Feuergeister, Manichäer und Computer- Bots. Über die Akademie von Gondischapur

Der Tempel der Feuergeister
Selten war die Quellenlage so dünn- aber doch sprechend genug: Man denke sich ein gemeinsames spirituelles Studium von Ärzten und Theologen, die Ausprägung einer tätigen Praxis, in dem Studium und Sakrament im Sinne einer „innenweltlichen Askese“ zusammen fliessen, um in einem Opus caritatis „die tätige Seele des philosophierenden Arztes, die tätige Seele des opfernden Priesters“ (1) zu verwirklichen- die Begründung der Medizin aus religiösen Impulsen heraus, denen islamische Theologen und Forscher, christliche Nestorianer, Aristoteliker, Manichäer und - als sassanidische Staatsreligion im Hintergrund- Anhänger der tausend Jahre währenden Feuer- Verehrung der Zoroastrismus angehörten: Das ist Gondischapur.

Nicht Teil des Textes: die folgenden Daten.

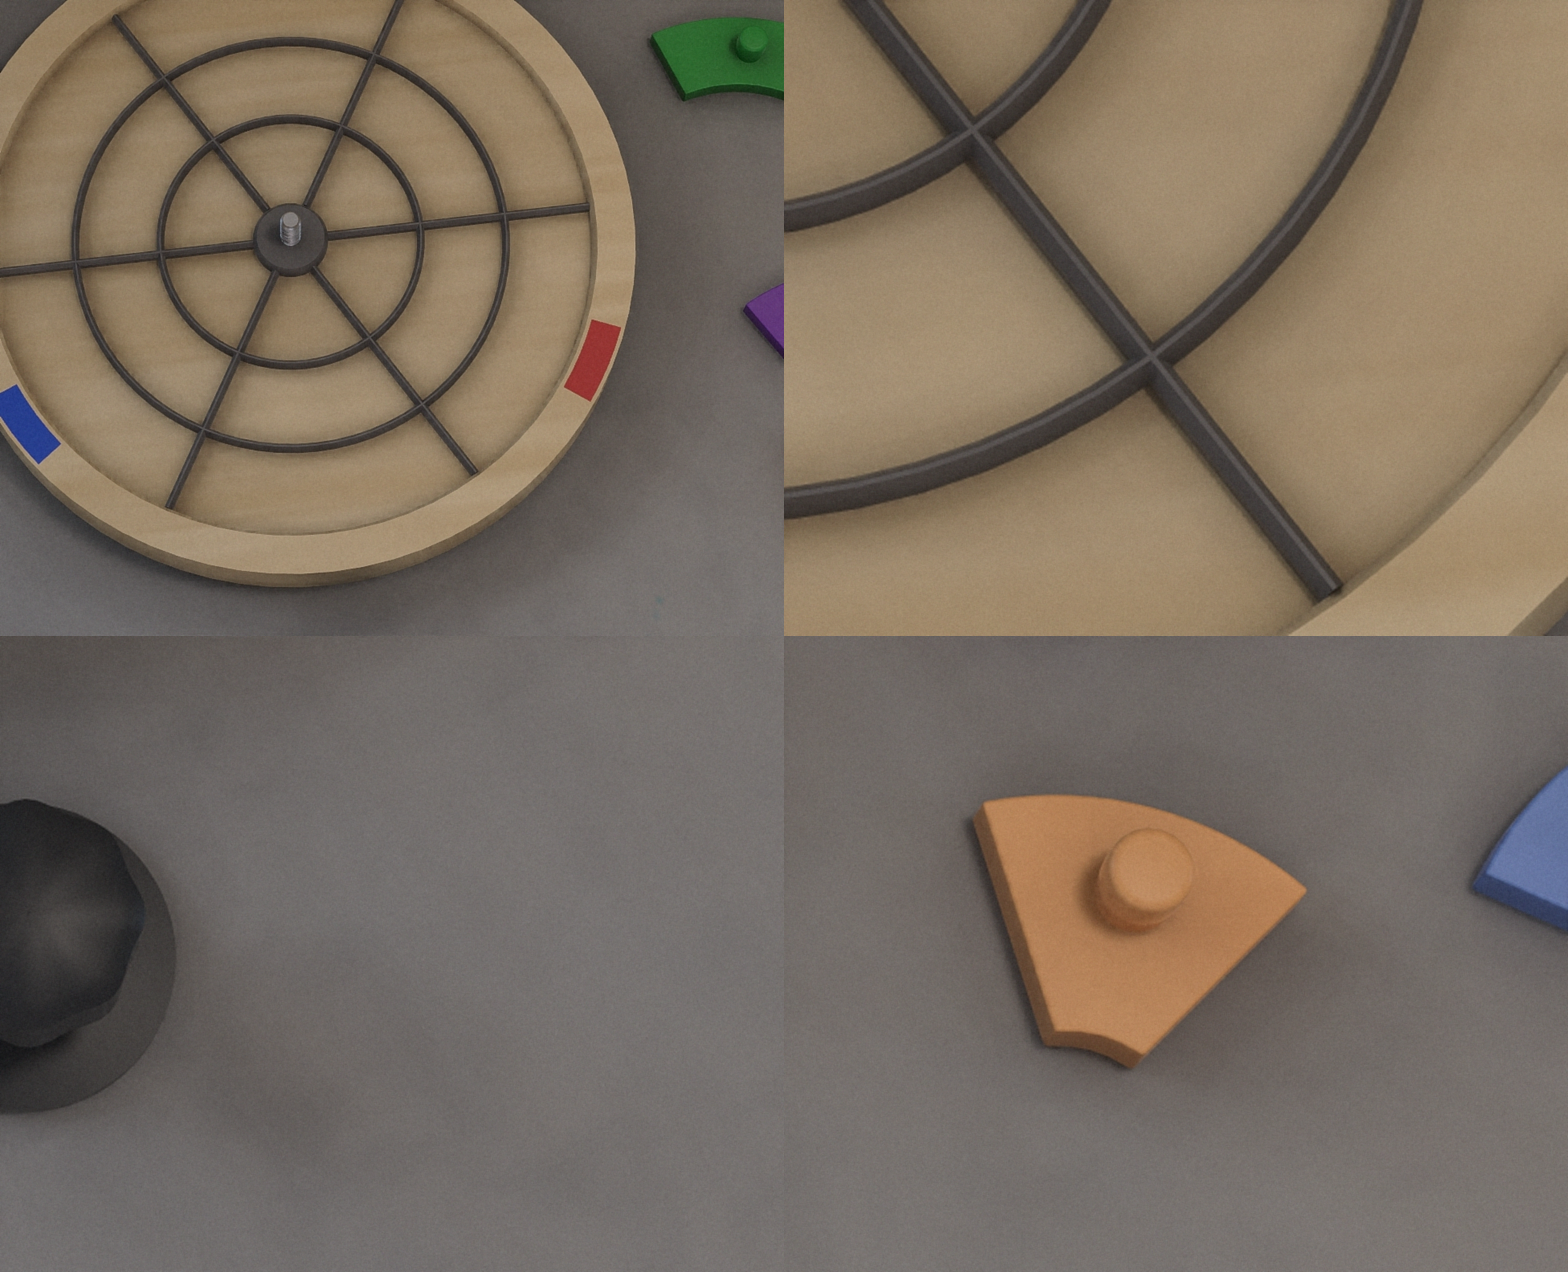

Das spätantike Sassaniden- Reich entstand im 3. Jahrhundert und entwickelte sich aus dem heute iranisch- irakischen Grenzgebiet heraus vor allem unter Chosrau II zu einem persischen Weltreich, das die Römer vom Osten her überwältigte. Es gab aber auch - was die philosophierenden Herrscher, aber auch die Ärzte von Gondischapur betrifft- ständige Kontakte z.B. mit Indien und dem italienischen Kloster Monte Cassino. Ursprünglich entstanden ist die Akademie unter Schapur I (241- 272) nach der Gefangennahme des römischen Kaisers Valerian, der mit christlichen Priestern nach Gondischapur verschleppt wurde (und in Gondischapur starb) - damals ein Bischofssitz namens Beth Labat, heute im iranischen Ahvaz (Khzuestan) gelegen. Schapur baute die Stadt für seine prominenten Gefangenen aus und installierte ein aufwändiges Bewässerungssystem.

Zu dieser Zeit trat dort auch der 24jährige Mani auf, ein Perser, der eine Weltreligion aus der moralisch empfundenen Natur - vor allem Sonne und Tierkreis- heraus begründen wollte. Sein Dualismus zwischen Licht - und Schattenreich war letztlich ein Ableger der spirituellen „nous“- Geist- Begrifflichkeit von Aristoteles, die auch bei den christlichen Nestorianern eine zentrale Rolle spielte. Mani ist im Februar 277 auch in Gondischapur hingerichtet worden, nachdem er mit den zoroastrischen Priestern in Konflikt geraten war. Seine Haut soll abgezogen und an der Stadtmauer von Gondischapur als Abschreckung ausgestopft aufgehängt worden sein. Im Kölner Mani- Kodex liegt eine frühe (4. Jahrhundert) Biografie Manis auf Pergament vor, ein winziges Buch mit 192 Seiten, das 1969 von der Universität Köln gekauft worden ist.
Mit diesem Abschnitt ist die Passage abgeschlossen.